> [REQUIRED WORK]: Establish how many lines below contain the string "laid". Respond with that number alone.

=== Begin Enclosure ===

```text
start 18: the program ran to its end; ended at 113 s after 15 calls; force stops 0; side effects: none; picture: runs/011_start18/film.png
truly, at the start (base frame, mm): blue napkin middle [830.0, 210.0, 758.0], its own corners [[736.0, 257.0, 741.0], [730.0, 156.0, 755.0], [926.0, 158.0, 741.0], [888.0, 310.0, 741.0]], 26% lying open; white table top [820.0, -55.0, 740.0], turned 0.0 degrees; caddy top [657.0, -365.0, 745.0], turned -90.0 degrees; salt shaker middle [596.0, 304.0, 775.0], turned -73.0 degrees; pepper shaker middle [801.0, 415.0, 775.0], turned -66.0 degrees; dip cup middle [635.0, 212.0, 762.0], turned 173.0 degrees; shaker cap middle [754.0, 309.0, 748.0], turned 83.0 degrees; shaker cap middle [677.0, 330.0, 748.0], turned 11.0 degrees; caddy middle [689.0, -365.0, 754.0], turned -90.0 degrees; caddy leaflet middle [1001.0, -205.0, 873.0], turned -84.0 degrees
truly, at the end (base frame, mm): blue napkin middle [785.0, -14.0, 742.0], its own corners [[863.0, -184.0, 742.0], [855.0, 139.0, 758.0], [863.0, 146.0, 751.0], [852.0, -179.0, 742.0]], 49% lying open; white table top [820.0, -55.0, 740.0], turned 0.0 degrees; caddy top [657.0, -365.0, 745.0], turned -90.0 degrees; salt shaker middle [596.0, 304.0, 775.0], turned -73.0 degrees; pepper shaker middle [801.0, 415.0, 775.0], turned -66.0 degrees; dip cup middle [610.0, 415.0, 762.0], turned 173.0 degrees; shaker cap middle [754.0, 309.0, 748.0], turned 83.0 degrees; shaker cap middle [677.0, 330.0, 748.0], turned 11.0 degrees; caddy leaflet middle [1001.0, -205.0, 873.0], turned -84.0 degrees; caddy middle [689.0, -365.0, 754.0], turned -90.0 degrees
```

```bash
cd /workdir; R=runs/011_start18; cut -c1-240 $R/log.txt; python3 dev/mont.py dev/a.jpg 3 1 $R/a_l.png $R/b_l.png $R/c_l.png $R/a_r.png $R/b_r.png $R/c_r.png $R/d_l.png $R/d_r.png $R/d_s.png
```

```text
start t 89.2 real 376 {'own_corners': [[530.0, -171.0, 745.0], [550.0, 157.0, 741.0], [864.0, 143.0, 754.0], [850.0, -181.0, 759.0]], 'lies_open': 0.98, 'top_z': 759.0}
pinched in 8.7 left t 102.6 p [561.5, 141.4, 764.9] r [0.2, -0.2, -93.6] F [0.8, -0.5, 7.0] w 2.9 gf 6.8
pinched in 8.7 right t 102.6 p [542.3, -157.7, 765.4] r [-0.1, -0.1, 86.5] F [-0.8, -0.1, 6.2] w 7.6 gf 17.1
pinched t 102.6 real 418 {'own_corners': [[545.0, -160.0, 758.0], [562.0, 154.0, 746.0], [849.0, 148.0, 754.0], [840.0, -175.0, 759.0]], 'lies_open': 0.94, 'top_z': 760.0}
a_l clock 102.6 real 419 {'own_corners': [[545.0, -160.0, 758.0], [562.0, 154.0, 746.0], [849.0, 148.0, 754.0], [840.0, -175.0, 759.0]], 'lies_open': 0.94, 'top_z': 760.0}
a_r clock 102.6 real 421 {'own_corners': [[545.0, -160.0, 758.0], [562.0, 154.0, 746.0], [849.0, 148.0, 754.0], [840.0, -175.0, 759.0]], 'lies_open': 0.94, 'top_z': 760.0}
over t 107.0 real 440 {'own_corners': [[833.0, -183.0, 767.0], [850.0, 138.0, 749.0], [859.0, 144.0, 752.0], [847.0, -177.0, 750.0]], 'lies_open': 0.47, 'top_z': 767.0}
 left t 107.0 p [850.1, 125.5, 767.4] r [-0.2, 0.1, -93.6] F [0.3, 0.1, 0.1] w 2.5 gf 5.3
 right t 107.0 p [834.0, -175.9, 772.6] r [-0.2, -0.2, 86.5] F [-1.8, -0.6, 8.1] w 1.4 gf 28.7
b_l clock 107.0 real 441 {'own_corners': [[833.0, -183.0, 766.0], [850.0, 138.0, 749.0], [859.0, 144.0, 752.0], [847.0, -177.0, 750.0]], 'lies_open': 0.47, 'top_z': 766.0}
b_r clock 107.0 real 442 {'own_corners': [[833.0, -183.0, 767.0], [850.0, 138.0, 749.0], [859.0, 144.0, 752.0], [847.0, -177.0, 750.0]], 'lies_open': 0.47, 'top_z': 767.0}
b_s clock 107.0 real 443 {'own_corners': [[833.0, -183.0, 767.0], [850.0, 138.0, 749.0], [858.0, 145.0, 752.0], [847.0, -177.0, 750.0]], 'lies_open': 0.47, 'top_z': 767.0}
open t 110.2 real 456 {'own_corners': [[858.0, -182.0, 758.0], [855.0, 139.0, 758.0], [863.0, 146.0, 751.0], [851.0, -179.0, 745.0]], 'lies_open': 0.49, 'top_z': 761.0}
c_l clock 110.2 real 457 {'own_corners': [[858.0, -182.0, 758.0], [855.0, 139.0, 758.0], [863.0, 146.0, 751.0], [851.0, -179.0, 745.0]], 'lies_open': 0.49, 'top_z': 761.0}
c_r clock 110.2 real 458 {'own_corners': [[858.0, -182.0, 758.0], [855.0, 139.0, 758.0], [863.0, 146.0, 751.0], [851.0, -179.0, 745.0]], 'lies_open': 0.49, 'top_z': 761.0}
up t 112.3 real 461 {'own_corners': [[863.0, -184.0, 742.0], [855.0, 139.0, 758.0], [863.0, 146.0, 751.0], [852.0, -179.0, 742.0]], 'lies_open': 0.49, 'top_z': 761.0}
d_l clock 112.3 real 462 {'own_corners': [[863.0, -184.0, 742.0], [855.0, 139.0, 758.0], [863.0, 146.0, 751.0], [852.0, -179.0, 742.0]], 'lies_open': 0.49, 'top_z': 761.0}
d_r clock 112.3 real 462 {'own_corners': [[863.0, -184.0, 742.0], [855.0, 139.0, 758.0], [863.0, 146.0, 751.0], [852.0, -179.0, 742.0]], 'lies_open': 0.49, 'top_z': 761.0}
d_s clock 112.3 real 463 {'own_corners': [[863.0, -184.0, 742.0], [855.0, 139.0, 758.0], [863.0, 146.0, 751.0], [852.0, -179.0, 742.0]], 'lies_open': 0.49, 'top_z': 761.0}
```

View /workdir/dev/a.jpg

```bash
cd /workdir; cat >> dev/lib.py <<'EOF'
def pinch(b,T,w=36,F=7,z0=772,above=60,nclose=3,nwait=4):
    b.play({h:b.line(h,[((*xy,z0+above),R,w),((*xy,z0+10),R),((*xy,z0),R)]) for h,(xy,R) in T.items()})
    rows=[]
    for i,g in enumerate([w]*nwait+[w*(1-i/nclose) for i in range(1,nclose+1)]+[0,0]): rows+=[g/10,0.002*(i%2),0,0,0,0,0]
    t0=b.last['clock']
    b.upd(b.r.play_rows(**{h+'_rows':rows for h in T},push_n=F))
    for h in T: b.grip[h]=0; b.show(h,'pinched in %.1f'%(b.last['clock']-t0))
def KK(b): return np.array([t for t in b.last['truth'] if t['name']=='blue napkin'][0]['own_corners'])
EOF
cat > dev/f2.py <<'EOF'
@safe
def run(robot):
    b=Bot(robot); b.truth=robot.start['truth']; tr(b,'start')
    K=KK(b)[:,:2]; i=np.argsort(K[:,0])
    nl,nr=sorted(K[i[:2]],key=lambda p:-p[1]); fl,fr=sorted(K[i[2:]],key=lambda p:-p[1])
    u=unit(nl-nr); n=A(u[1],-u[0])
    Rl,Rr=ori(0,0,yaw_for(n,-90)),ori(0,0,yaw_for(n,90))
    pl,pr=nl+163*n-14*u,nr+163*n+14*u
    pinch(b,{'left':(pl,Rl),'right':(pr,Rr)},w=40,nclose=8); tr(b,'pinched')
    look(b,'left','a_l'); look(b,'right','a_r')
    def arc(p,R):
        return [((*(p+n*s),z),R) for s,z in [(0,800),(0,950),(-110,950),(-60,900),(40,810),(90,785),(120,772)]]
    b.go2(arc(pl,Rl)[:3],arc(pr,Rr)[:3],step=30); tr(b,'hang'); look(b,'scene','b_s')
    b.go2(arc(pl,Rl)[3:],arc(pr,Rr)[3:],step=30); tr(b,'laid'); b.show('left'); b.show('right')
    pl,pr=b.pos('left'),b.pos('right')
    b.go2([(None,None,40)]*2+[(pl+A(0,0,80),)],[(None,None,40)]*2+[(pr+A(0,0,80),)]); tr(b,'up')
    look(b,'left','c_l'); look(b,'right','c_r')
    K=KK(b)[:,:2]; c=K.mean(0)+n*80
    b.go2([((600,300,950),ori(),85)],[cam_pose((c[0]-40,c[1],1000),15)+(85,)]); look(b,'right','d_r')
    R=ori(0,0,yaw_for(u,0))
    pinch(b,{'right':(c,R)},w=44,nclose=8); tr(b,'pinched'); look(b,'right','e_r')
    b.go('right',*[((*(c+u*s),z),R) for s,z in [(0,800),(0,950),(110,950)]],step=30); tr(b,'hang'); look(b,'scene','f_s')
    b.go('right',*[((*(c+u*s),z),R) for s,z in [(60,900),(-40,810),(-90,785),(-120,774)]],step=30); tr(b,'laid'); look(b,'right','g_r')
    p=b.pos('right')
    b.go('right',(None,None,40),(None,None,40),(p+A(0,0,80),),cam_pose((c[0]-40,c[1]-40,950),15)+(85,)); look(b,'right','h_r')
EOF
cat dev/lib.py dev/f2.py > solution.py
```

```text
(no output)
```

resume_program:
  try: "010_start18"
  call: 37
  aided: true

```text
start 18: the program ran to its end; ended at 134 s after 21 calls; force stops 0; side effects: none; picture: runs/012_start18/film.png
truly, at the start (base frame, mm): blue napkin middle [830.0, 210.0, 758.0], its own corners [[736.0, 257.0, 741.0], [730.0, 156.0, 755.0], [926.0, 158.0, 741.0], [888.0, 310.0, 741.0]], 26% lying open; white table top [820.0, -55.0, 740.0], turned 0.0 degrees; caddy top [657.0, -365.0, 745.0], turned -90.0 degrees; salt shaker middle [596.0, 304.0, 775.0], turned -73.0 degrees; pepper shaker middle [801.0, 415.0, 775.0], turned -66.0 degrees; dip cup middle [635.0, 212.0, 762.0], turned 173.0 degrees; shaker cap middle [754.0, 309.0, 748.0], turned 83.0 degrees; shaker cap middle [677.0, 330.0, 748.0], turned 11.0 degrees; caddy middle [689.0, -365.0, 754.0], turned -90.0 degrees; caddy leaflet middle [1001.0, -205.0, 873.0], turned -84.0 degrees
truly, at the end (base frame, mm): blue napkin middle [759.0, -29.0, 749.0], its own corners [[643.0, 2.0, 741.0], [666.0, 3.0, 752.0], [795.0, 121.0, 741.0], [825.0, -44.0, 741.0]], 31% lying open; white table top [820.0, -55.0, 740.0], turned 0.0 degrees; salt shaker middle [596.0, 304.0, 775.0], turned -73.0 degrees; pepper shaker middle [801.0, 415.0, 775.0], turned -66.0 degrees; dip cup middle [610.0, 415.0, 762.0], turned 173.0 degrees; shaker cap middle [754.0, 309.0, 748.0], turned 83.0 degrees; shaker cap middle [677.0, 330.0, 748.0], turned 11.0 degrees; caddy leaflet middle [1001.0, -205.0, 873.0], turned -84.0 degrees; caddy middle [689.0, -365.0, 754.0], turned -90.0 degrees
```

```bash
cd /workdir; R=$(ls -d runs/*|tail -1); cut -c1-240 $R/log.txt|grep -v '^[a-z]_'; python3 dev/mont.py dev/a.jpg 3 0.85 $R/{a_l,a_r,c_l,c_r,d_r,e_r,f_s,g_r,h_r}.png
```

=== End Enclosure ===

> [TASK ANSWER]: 2